The Panel accepts BCPSO’s argument that fairness in terms of rate design can be achieved without the requirement of maintaining regional rates in the first instance.
The Panel finds that in the circumstances of this case, where there is considerable interdependency among the Utilities comprising the FEU, there is significant judgment required for cost allocation, and there are additional applications made necessary by the existence of three separate utilities, regulatory efficiency will be improved through both amalgamation and postage stamp rates.
3.1.4 Fundamental Change in Circumstance CEC submits in its application for reconsideration, among other things, that a fundamental change of circumstance has occurred. CEC refers to the proposed development of an LNG export facility, at the Woodfibre site near Squamish, along the transmission pipeline corridor. CEC submits evidence of the anticipated volumes for the proposed LNG plant as in the public domain, as FEVI has applied for a deferral account for the development costs. (Exhibit C1-2, CEC Evidence, p. 1)
17 CEC also submits that BC Ferries is considering conversion from diesel fuel to LNG, which could possibly be drawn from Mt. Hayes, and refers to the BC Ferries’ Fuel Strategy document. (Exhibit C1-2, Appendix A) CEC states, “given that the market for LNG is rapidly expanding, it is appropriate for the Commission to consider the new circumstances and facts with respect to FEVI and how they may influence the relative fairness of amalgamation and postage stamp rates. (Exhibit C1-2, CEC Evidence, p. 3)
In their Final Submission, the FEU state that while the Woodfibre LNG project is a possibility, it is too soon to consider this project as a fundamental change of circumstance. (FEU Final Submission, p. 23)
Commission Panel Discussion The Panel finds there is insufficient evidence to conclude that the Woodfibre LNG project is likely to proceed and it therefore cannot determine there is a fundamental change in circumstance. The Panel, therefore, will not consider this potential development as a factor in determining the issue of common rates.
3.1.5 Commission Determination Regarding Common Rates The Commission Panel determines that the FEU may adopt common rates for the amalgamated entity, upon confirmation:
(1) The Lieutenant Governor in Council has, by order, consented to amalgamation; and (2) The amalgamation has been effected.

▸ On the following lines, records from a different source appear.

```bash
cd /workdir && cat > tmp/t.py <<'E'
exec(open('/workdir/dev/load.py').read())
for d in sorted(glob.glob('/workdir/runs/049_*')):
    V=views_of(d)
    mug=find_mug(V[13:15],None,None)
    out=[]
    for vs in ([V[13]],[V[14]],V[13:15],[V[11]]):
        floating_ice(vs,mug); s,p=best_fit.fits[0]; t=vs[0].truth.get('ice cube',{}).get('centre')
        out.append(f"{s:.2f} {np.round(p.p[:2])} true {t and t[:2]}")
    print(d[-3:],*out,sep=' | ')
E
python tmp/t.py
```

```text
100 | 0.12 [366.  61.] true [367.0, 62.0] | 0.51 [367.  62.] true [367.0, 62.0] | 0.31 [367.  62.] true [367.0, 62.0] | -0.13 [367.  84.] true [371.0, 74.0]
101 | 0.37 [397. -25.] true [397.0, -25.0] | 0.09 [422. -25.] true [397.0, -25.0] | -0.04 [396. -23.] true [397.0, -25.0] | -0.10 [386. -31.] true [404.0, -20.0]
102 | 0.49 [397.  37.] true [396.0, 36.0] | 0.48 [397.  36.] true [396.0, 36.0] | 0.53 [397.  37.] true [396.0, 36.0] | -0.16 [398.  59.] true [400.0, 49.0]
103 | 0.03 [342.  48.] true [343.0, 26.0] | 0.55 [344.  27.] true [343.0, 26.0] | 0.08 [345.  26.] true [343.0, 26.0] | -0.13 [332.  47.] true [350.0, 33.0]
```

The Panel emphasizes the importance of its consideration of postage stamp rates in the context of an amalgamated entity.
18 In summary, in the context of an amalgamated entity with new evidence concerning regulatory efficiency and public policy, the Panel reconsidered the issues of “fairness” and “public policy” from a broad, system wide perspective. Using the lens of a broader public interest perspective and in light of its conclusion that amalgamation of the FEU is in the public interest, the Commission Panel is persuaded that postage stamp rates are consistent with regulatory efficiency. The Commission Panel also finds that postage stamp rates will promote rate stability over the longer term, as the issues relating to potential future rate shock on Vancouver Island will be eliminated. The Panel further finds that the ability to allocate all costs over the larger ratepayer base will improve rate stability for ratepayers as a whole, and therefore finds that postage stamp rates are appropriate in this instance.
Fort Nelson The Commission Panel notes that the FEU are no longer seeking to include the Fort Nelson service area in their postage stamp rates application, but to maintain regional rates for that area, as has been consistently done in the past.
Mr. Robinson suggests that the exclusion of Fort Nelson from postage stamp rates weakens the position of the FEU. (Robinson Final Submission, p. 7)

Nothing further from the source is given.